“Now, Marty, I need you now.” I sound like I'm crying, and I'm starting to scare myself.
He laughs a little, but his eyes are serious, bearing down into mine. “Jenna, I can't.”
“What?” I would be less surprised if the ceiling came crashing down, yet his face is a picture of calm.
“I need a condom,” he says simply.
“Fuck!” I yell out. I'm soaked and although I know I have some by the sink – a handful I packed in an act that felt fun but almost pointless at the time - I'm a dripping mess and I really don't want to have to walk across the room in a state of undress after I've put myself in this position that is now starting to feel anything but sexy.
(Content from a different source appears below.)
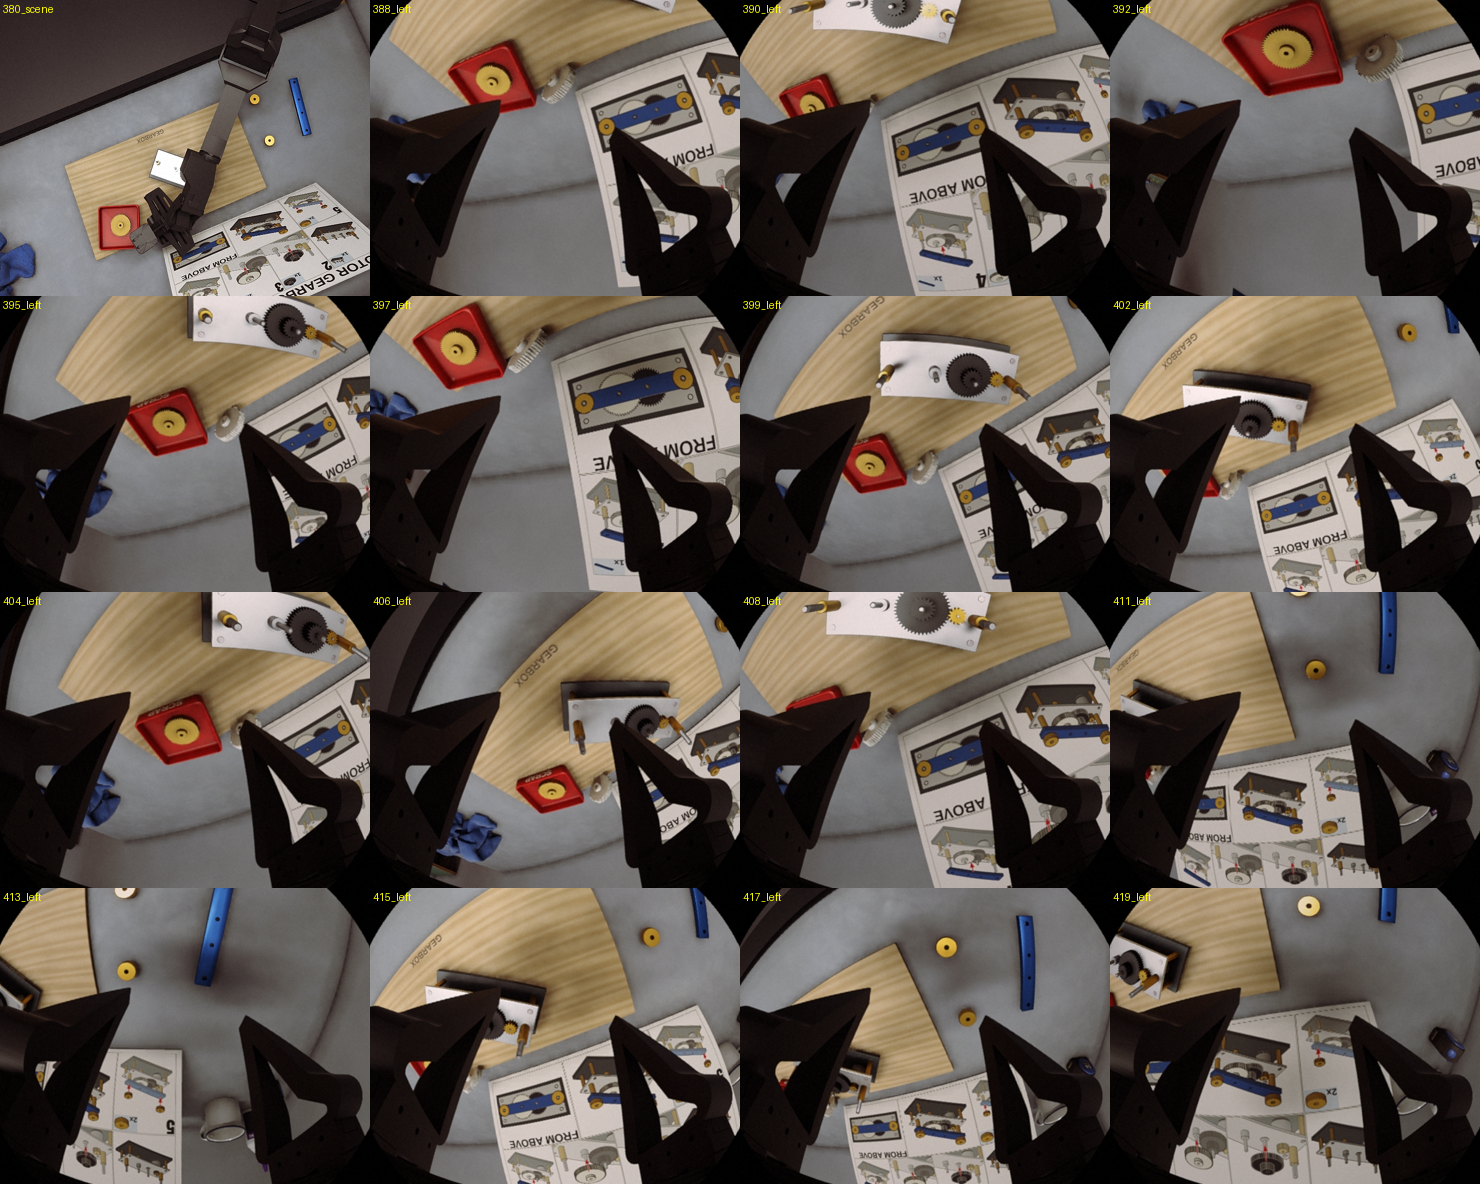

“Do you not have any?” he asks, now looking more concerned.
“You don't?” I ask.
“I wasn't planning on this,” he says.
What the hell does that mean? He didn't want to sleep with me?
I shake away these thoughts with a flick of my head. “I have some, over there.” I point to the vanity case on the shelf under the sink. “In that bag.”
“Stay right there,” he says giving me a brief kiss.
I feel the warmth of his body leave mine and the urge to cry suddenly crashes into me. I close my eyes again - this time out of embarrassment - and wait. I feel foolish for forgetting about condoms. I feel foolish for being so needy. I almost feel foolish for being so incredibly turned on, but then the woman in me that I've been nurturing and healing since my divorce starts to speak to me. I know if I have anything to feel embarrassed about it's not being turned on. My sexuality is never something to apologise for. If only feeling these things was as easy as knowing them.
“Are you okay?” he asks when he's back in front of me, opening my eyes with another kiss.
“I feel like a bit of an idiot not thinking about protection.”
“Well, it's more for me to think about, isn’t it?” he says.
I nod, again wondering why he then didn't bring any.
“You want to pick up where we left off?” He nuzzles my neck. I look down and see the condom is already on him and the site of the latex and the squeeze it has on his dick is still a bit of shock. For over twelve years, I haven’t had sex with condoms and so this will take a bit of getting used to. Fear rises in me; fear that this isn’t going to be the spectacular sex I expected. I want to face-palm myself for not having more realistic expectations.
But then his tongue is licking along my collarbone and one of his hands is on my breast. His mouth dips to my other nipple and he kisses, sucks and nibbles. It sends bolts of heat and tension between my legs and I'm rubbing my thighs together, almost as turned on as I was when I was begging him to fuck me.
“Yes,” I say. “Yes, please.”
He smiles against my breast, and I feel his hand tap my right leg. “Go on, back in that sexy as fuck position.”
I try to contain my grin, as I lean back against the wall, prop my leg up and lift my foot. Then I pull my dress up again and show him where I want him.
“Say it again,” he says, looking right into my eyes.
“Say what?” I ask, confused.
“Say you need me. Ask me to fuck you. And say my name.” His voice is so sincere and sexy, I wish I could record it.
“I need you, Marty. Fuck me,” I say, and I bring my fingers between my legs, feeling how swollen my clit is. “Please fuck me, now.”
His smile shines out of every one of his features; his eyes sparkling, his cheeks high, his dimples deep, and his mouth stretched so very wide. In one single movement, he puts his left hand under my right leg, and lifts me up and against the wall. I look down and see his other hand guide his dick against my pussy. The slide of him, the slick latex and the heat of his cock as it rubs back and forth over my clit has me gasping in a rough but deep breath.
“Please,” I say again, worried he's going to make me wait.
“Jenna,” he says again, and I say his name back to him, repeating it, mumbling it, swallowing it until I feel the head of him find my entrance and in one swift, firm motion, he's inside me.
And I come.
I come so suddenly and so hard I dig my nails into his back and gasp out a loud, high-pitched “Oh!” that echoes in my ears. I come as he stays still, pushing me against the wall, holding my leg up and whispering my name in my ear.